Малта закричала в ужасе и отшатнулась. В следующее мгновение она прыгнула вперед, чтобы схватить ребенка и отнести его в безопасное место, Бегасти шатался по кругу в комнате. Калсидиец рухнул на колени, обеими руками держась за горло, пытаясь удержать кровь, которая растекалась между его толстыми пальцами. Он смотрел на нее, его глаза и рот были широко открыты. Он кряхтел, кровь выходила вместе со звуком, выливалась из губ и на его бородатый подбородок. Он медленно упал на бок. Его руки все еще сжимали горло, а ноги пинали воздух. Она отступила от него, схватила своего ребенка и прижала к груди, обвязала пуповину с соединенным последом вокруг запястья.
Она посмотрела вниз, наконец-то, в первый раз, на свое дитя. Сын. У нее родился сын. Но когда она смотрела на него, низкий крик сорвался с ее губ.
Ее мечта о человеке, который вручит ей пухлого младенца, завернутого в чистую пеленку, пришла к этому. Родила в борделе. Грязь с пола вцепилась в его мокрую щеку. Он был худ. Он слабо шевелился на ее руках. Его крошечные руки были костистые, не пухлые, а ногти были зеленоватые. Он уже был в чешуе, на черепе и вниз по задней части шеи к затылку. Глаза Рейна, но глубоко синие, он посмотрел на нее. Его рот был открыт, но она не была уверена, что дышит. — О, детка! — Выкрикнула она, понизив голос, который был и извинениями, и страхом. Ее ноги подкосились, и она опустилась на пол, ребенок лежал на ее коленях. — Я не знаю, как это сделать. Я не знаю, что я делаю —, она рыдала.
Нож лежал на полу около ее колена, но он был в крови калсидийца. Она не могла коснуться его, не тем более перерезать им пуповину. Она вспомнила про брюки, все еще лежащие у нее в переднике туники, и вытащила их.
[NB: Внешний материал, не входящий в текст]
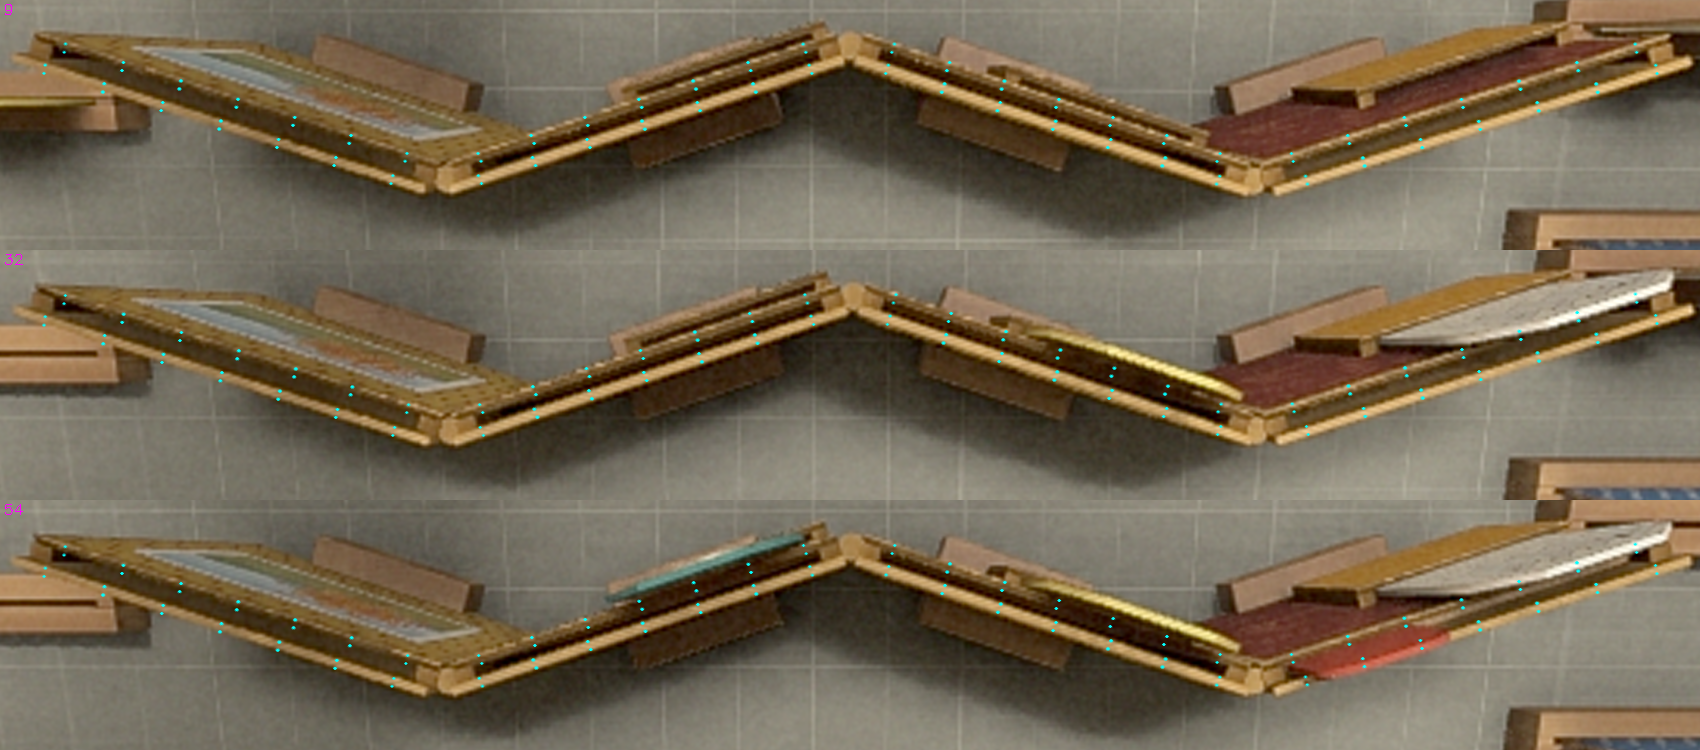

Она положила ребенка на них, и обвязала штанину вокруг него, привязывая и пуповину и послед. — Это все ошибка, большая ошибка-, она просила его прощенья. — Так не должно было быть, малыш. Прости!-
Внезапно он издал тонкий вопль, как бы соглашаясь, что не так жизнь должна относиться к нему. Это был ужасный звук, одинокий и слабый, но Малта громко рассмеялся, тому что он может издать хотя бы такой звук. Она не могла вспомнить, чтобы она снимала плащ, но вот он, на полу, где она рожала, промокший от двух видов крови. Ее красивый плащ Элдерлингов. Ничего страшного.
Бегасти издал низкий, затянувшийся стон, который заставил ее, шатаясь, сбежать, она добежала до стены, за которой могла укрыться. Тогда он был еще. Нет времени. Нет времени думать ни о чем. Другой человек вернется, и он не должен найти ее здесь. Ей трудно было одеть свой плащ, не опуская ребенка вниз, но она не выпустила его из рук. Она открыла дверь и прошаталась в небольшую общую комнату, через которую она прошла ранее. Ночь была глубокая и комната пустовала. Она не услышал ни звука от шлюх или их клиентов. Она была измотана, и каждый мускул в ее теле чувствовал себя уставшим сверх меры. Кровь медленно текла вниз по ее ногам. Как далеко она доберется?
Стук в двери борделя? Попросить помощи? Нет. Она не может доверять тем, кто сознательно сознательно приютил калсидийцев в Дождевых Чащобах. Даже если они посочувствуют женщине в такой отчаянной ситуации, когда Арих вернется, они, скорее всего, уступят ему, из-за страха или в ответ на взятку.
Она пересекла комнату и вынесла своего новорожденного сына в бурю и ночь.